Итак, какое-то время я решительно держался на расстоянии. Поначалу избегал останавливать на пятне взгляд. И, как неофит, вкладывающий всю свою веру и наивность в то, чтобы перехитрить искушение, изобретал стратагемы, призванные оградить меня от встречи лицом к лицу, которой я страшился. При всем своем отвращении к переменам и тем паче к переселению, я переставил мебель, так что стена оказалась теперь позади меня. Направляясь к письменному столу и усаживаясь перед своими книгами и тетрадями, я отводил глаза от этой по-прежнему голой перегородки — перегородки, вдоль которой мне, однако, надо было пройти, пока я добирался до стула. Естественно, я мог передвигаться, уткнувшись в книгу, стараясь погрузиться в чтение, но это не мешало захватить боковым зрением простершуюся на стене белую зону. И я не мог не заметить, что она росла вширь и к тому же казалась лишенной всякой глубинной плотности, словно в ней и через нее материя, из которой была сделана стена, переставала быть — так что, по правде говоря, не белизна раскинулась на стене, а стена просто-напросто белизной устранялась. По всей очевидности, очаг составляющей сей пробел (он имел форму пятна, но явно таковым не являлся) неплотности исключал всякую возможность сослаться на колебания, определяющие насыщенность цвета по отношению к подлежащему фону. Здесь подложки как таковой не было, и пробел, отнюдь не будучи цветом, ограничивал только внезапно видимую лицевую сторону отсутствия. По крайней мере, так мне, мимолетно, казалось, даже тогда, когда мой взгляд уклонялся от неприемлемости стены к книге, которую я держал в руках как устаревшее кормило своего рассудка.
В этот все еще предваряющий испытания период я всеми средствами уклонялся от встречи с очевидностью.
Конечно, средства, которыми я располагал, были немногочисленны. Они исключали, например, бегство из дома, погружение в городскую суету, отъезд, путешествие, скитание по далеким кварталам. Мощь инерции, определявшая и направлявшая мою жизнь на протяжении стольких лет, восторжествовала — и будет торжествовать до самого конца (словно неподвижность составляет мою единственную настоящую страсть) над тревогой и ужасом. Гнету последовательно развивающегося во мне недомогания иным гнетом (свидетельством нерушимой любовной связи, соединявшей в моем одиночестве меня с самим собой) отвечало ощущение приемлемости момента — благодаря чему, зная, что наступающее по необходимости происходит внутри меня, я придерживался выпавших мне места и времени. В самом деле — и тут не было никакой заслуги — мне незачем было выбирать иной путь, незачем суетиться, не надо было ни выходить, ни добиваться каких-то сближений, ни вступать в политику чуждых моему существованию желаний.

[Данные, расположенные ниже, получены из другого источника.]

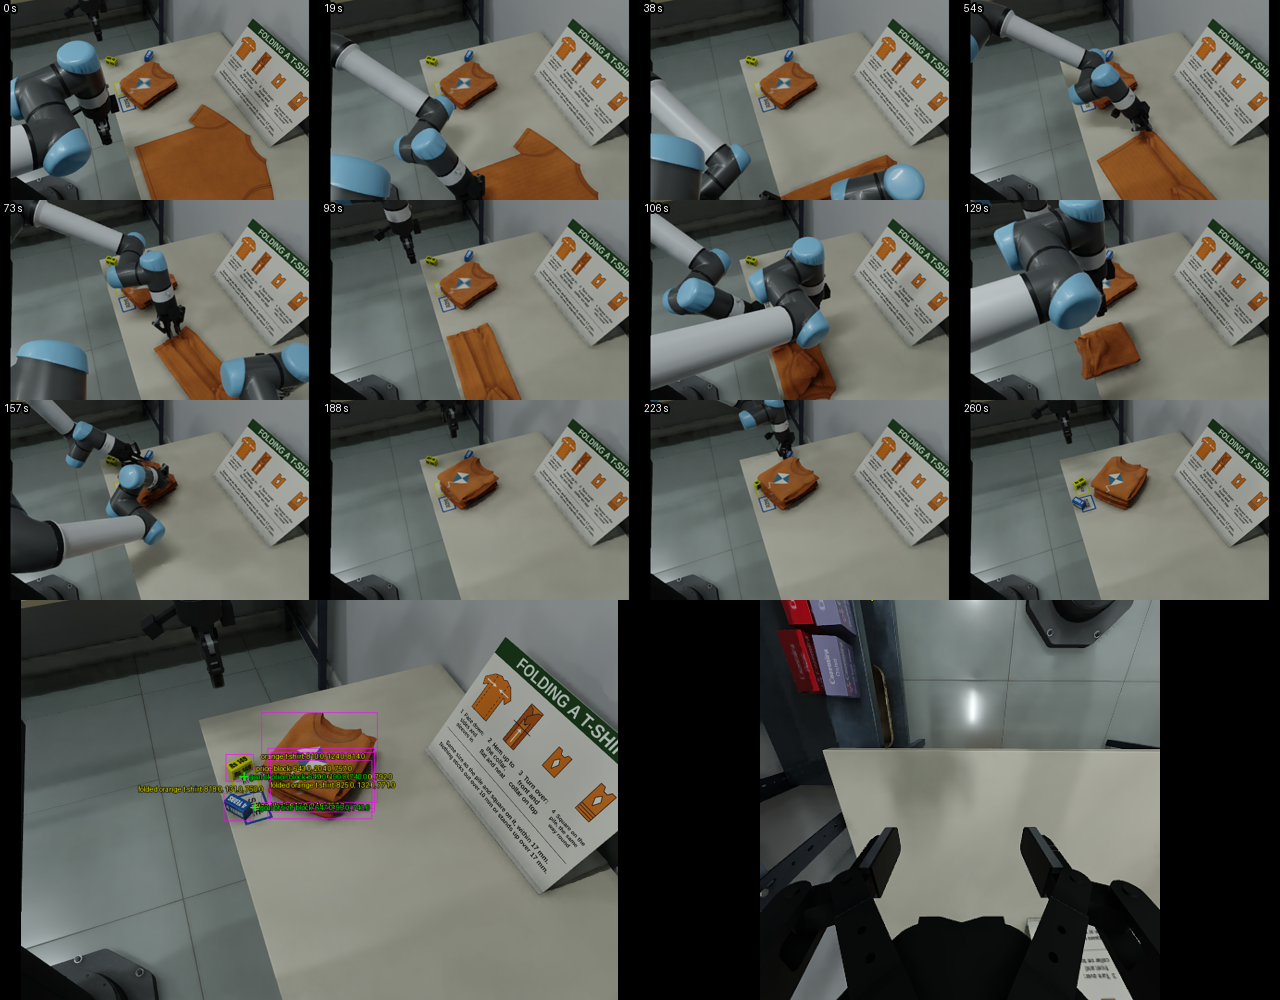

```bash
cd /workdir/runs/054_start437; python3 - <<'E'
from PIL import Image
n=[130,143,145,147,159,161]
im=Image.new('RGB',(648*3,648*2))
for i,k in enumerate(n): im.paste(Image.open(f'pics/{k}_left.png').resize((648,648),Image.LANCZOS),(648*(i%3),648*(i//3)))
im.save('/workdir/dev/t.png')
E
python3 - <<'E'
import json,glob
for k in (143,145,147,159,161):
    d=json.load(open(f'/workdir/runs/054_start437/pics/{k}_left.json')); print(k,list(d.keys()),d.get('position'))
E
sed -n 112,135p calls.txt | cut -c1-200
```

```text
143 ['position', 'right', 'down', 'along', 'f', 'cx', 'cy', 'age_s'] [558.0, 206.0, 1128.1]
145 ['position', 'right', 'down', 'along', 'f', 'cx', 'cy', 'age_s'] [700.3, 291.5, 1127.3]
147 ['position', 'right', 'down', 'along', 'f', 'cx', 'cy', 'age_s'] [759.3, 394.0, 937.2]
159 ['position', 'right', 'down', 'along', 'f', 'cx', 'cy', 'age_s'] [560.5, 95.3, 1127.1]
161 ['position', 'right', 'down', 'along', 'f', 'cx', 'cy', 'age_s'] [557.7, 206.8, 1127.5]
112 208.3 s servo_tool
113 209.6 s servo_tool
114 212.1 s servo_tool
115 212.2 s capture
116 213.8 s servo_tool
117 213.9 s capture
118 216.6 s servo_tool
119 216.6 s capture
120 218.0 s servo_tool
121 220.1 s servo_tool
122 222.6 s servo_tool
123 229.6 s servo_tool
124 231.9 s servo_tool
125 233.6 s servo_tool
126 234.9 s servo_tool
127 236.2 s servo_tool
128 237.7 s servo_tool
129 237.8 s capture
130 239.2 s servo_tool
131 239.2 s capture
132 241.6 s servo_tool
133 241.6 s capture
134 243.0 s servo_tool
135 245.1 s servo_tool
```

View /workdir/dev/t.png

Тем не менее мне не хватало силы, чтобы принять проникающую в меня истину с любовью. Ее побочное, маргинальное и тут же подавленное в и дение, коим я обладал, сулило на тот момент толику духовных терзаний, несоразмерных мирной заурядности моей души. И так как единственная лазейка открывалась передо мной в чтении и письме, я щедро уделял время тексту, который давал мне возможности рассеяться. Посему я пошел на поводу у многообразности — изобретал ситуации, приумножал действующие лица, выискивал в реальных подробностях точку опоры для своего пребывающего в бегах воображения, даже если это не сулило случая ввязаться в приключения, которые меня не касались, и, возможно, забыть то, в которое я, пусть о том и не думая, все же оставался вовлечен: короче, забыть самого себя. И поскольку пробел взывал к чему-то предельно внутреннему и уж всяко к пределу возможностей моего самосознания, я, в своего рода паническом противодействии, с необычным неистовством, которое в благоприятных условиях могло бы сделать из меня романиста или историка, подвигся на сочинительство о чем-то совершенно внешнем. Я говорил себе, что пока удается продержаться за переплетающимися судьбами персонажей книг и нескольких лиц, которых я знал и которые сыграли определенную роль в моем детстве и юности, искушение пустотой мне не страшно. Успокаивал себя, убеждая, что здесь мне не может грозить никакая глубинная опасность, пока я способен прилагать старания к тому, чтобы пройти дорогами, проложенными другими, на память и по желанию повторяя в себе наполнявшие их жизнь интриги, поступки и события. В этом смысле открывавшиеся передо мной возможности бегства казались безграничными. На руку мне играло и отсутствие творческого воображения. Не имея за душой ничего по-настоящему личного, я мог войти в жизнь других, присвоить их опыт и извлечь если не материал для оригинальных книг, то, по крайней мере, пласт труда, способный удержать меня на расстоянии от кошмара.